Background: Hearing loss is a common disability in aging seniors and people who work long hours in noisy environments. The majority of persons with hearing loss have sensorineural impairments, due to dysfunction or loss of cochlear hair cells. For mild to moderate hearing loss, conventional hearing aids amplify sounds delivered to the ear. For more severe hearing loss, cochlear implants can directly stimulate auditory neurons electrically via an electrode in the cochlea. Between these two extremes, there is a group of patients who have lost considerable high-frequency hearing but have some preserved low-frequency hearing. Many of these patients do poorly with hearing aids but are not candidates for cochlear implants. Recently, there is evidence that the most effective type of rehabilitation for this growing group of patients is to combine electrical and acoustic stimulation (CEAS) in the same ear. The CEAS strategy uses acoustic amplification (hearing aid) and electrical stimulation (cochlear implant) simultaneously. Results show that patients have better word recognition under noisy environments. To enable CEAS in a single device, stimulating electrodes and acoustic actuators could potentially be integrated and placed inside cochlea. While Intra-cochlear electrodes are well studied, intra-cochlear acoustic actuators are novel and have not been explored.
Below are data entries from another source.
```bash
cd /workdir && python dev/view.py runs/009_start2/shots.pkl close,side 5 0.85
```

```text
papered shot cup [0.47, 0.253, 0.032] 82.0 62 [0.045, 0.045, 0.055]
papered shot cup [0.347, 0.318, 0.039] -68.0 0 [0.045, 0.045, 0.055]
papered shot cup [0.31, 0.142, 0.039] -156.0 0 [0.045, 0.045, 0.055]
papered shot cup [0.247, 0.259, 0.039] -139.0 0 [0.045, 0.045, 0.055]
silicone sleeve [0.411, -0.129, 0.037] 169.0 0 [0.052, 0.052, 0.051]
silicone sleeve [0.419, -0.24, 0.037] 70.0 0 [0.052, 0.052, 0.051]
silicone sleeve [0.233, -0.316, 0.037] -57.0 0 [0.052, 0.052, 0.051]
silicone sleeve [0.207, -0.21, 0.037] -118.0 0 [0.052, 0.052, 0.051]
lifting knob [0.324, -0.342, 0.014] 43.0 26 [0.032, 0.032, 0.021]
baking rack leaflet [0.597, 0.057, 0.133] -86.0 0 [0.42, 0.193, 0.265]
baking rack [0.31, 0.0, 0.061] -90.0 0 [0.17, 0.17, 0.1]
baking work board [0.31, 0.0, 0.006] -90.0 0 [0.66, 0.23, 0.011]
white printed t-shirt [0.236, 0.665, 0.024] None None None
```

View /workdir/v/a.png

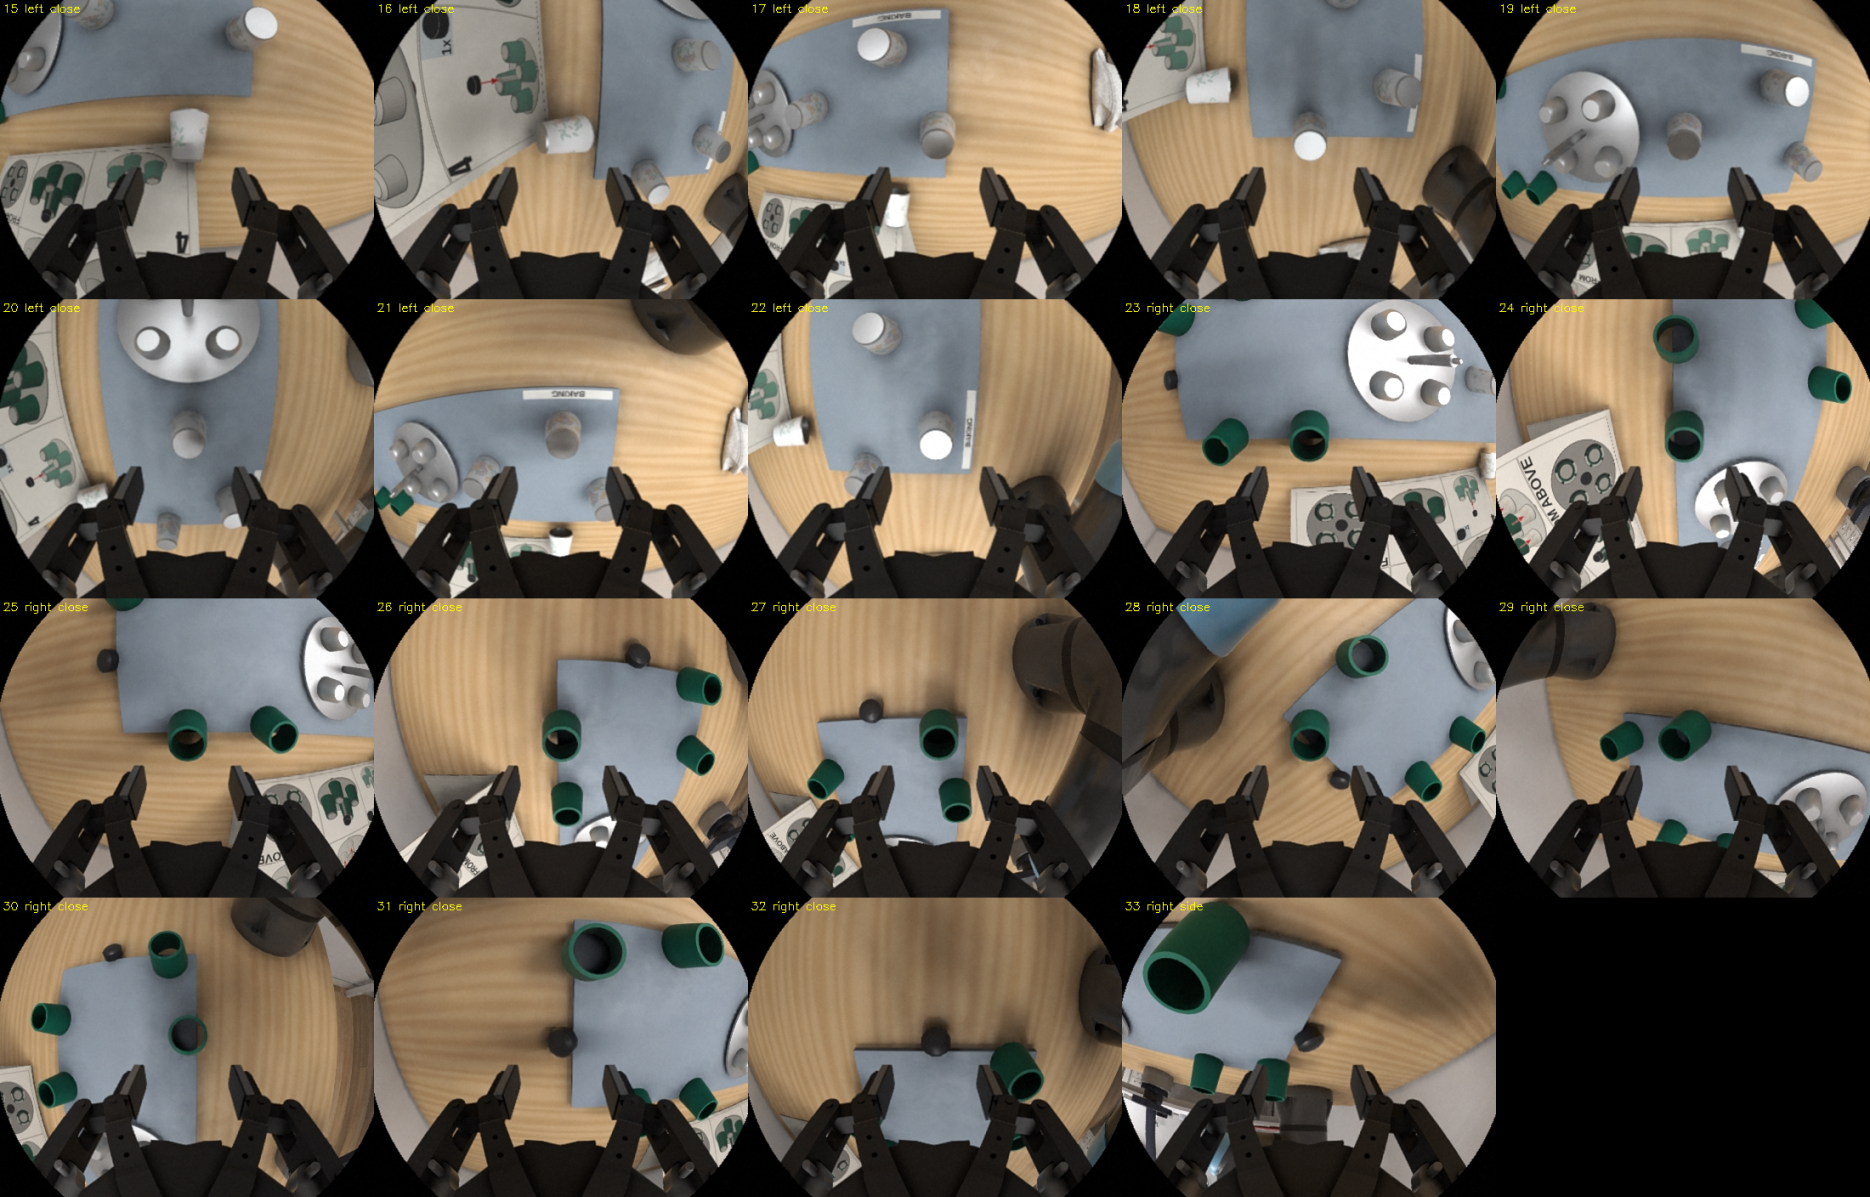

Objectives & Goals: The proposed research is to develop Lead-Zirconium-Titanium Oxide (PZT) thin-film acoustic micro-actuators for intra-cochlear use. There are two specific goals to achieve. The first goal is to design and fabricate a micro-actuator probe, whose tip has a PZT thin-film piezoelectric diaphragm serving as an acoustic actuator. The actuator aims to deliver 200-nm displacement for a bandwidth from 15 Hz to 3 kHz with a size less than 0.8 mm x 0.8 mm. The tip of the probe, sealed with a biocompatible material, is then implanted into the cochlea. The second goal is to conduct acute animal tests to demonstrate the feasibility of the proposed micro-actuator probe by measuring auditory brainstem responses in guinea pigs.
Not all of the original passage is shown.